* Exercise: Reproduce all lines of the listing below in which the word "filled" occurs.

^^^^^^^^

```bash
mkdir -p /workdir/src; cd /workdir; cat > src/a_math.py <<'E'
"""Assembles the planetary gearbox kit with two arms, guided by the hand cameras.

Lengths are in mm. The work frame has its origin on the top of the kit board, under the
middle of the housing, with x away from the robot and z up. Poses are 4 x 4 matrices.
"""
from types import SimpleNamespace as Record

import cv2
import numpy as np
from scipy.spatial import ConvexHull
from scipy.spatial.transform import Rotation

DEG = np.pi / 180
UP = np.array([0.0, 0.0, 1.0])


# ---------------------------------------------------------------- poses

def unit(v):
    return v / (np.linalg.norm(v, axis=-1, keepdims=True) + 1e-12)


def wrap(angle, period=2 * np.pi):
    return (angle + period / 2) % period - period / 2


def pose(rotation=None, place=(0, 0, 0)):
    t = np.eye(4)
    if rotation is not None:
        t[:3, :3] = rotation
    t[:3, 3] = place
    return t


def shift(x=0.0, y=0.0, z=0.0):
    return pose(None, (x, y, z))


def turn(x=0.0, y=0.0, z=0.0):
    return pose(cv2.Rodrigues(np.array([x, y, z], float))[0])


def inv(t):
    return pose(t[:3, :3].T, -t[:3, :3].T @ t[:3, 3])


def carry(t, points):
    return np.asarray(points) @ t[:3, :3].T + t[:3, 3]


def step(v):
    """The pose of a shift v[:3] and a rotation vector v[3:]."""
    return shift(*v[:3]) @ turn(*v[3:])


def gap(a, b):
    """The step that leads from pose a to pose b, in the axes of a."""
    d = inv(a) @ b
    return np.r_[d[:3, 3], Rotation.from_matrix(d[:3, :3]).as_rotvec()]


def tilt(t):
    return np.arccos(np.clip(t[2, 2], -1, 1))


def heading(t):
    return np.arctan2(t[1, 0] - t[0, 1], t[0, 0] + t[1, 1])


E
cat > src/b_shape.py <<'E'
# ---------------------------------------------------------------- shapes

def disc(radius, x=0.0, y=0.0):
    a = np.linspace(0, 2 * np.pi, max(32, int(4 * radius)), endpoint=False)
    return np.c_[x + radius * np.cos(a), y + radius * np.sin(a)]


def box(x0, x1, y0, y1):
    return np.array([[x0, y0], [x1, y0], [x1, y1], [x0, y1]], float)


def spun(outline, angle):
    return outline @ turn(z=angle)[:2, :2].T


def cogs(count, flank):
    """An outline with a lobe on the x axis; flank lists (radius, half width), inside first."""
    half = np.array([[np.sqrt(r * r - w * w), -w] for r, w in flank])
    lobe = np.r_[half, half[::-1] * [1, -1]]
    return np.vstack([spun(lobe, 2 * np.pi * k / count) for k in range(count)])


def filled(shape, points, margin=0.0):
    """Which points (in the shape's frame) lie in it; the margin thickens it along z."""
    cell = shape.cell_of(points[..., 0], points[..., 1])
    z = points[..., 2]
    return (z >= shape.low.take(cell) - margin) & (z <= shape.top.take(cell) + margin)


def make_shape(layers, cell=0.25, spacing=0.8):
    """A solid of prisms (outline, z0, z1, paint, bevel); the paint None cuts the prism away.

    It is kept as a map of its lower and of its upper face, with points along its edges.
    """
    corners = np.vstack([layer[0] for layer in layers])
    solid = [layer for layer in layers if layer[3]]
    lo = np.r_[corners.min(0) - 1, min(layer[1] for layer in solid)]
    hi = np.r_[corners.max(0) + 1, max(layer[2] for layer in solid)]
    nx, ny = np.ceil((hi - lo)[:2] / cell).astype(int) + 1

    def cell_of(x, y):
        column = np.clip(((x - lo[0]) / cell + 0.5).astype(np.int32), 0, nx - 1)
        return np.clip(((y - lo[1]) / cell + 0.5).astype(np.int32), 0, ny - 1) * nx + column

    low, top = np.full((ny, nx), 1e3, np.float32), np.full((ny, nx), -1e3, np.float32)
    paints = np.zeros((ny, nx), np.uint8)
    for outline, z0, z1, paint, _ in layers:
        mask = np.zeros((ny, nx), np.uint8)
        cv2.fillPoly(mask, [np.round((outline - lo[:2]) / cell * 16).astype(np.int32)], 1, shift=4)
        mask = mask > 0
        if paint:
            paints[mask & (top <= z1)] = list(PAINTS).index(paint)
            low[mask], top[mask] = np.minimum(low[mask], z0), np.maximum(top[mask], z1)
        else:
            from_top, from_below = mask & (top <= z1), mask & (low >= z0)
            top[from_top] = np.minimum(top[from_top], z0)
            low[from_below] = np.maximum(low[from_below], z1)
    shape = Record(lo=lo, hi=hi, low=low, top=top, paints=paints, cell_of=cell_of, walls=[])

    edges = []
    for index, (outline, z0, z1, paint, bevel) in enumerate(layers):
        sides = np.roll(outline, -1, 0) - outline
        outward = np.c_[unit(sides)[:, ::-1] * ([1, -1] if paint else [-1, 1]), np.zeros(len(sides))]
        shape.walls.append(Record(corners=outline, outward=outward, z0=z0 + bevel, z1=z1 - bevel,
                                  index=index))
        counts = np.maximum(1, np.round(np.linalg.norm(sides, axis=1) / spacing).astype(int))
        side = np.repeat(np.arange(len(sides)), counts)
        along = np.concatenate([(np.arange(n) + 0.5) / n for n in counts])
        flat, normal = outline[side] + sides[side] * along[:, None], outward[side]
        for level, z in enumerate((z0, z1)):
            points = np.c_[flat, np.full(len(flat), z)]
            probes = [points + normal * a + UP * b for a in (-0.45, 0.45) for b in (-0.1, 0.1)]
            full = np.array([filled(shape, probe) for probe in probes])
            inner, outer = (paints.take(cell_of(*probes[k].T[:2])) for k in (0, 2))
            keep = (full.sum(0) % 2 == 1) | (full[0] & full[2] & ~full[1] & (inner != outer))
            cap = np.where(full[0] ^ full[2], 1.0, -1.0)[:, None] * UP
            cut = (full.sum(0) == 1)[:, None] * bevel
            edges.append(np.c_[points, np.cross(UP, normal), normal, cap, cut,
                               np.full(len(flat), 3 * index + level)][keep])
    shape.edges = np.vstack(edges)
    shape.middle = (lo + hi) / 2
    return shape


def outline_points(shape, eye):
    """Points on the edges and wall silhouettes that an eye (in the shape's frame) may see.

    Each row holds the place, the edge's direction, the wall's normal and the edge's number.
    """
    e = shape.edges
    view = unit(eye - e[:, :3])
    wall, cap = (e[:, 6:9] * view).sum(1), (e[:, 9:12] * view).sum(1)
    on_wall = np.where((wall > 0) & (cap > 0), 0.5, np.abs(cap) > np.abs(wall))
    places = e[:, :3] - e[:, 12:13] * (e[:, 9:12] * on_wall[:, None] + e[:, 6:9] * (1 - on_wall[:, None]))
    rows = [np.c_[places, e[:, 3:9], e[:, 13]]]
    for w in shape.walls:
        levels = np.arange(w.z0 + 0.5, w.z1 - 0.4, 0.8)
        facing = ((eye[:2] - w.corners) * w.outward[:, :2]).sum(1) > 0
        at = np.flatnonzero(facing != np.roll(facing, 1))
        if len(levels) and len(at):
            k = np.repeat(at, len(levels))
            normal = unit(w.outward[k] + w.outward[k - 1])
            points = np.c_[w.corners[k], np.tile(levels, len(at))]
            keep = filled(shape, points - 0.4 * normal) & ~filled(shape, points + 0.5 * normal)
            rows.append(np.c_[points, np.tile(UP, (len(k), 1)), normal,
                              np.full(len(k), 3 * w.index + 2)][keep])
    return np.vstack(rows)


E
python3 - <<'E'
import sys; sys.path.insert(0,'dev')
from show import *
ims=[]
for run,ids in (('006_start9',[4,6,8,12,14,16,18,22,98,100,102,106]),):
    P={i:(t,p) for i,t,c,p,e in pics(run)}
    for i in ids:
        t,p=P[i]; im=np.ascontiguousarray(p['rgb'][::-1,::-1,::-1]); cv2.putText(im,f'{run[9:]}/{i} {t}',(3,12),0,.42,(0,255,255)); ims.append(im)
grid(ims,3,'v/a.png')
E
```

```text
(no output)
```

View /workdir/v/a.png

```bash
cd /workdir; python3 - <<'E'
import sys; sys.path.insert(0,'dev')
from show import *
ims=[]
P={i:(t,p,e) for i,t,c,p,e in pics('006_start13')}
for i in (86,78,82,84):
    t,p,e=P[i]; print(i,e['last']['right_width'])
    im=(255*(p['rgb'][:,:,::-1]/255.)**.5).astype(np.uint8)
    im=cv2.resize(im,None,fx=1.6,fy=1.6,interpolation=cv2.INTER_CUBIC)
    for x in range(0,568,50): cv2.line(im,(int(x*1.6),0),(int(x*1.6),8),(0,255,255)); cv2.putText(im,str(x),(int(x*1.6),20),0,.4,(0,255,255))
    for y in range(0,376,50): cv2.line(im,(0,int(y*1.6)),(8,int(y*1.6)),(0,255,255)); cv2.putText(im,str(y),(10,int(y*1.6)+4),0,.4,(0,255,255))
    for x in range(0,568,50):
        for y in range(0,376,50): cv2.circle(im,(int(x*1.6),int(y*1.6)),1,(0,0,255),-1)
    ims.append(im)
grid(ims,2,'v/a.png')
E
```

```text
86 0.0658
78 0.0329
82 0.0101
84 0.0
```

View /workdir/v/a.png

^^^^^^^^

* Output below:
def filled(shape, points, margin=0.0):
            full = np.array([filled(shape, probe) for probe in probes])
            keep = filled(shape, points - 0.4 * normal) & ~filled(shape, points + 0.5 * normal)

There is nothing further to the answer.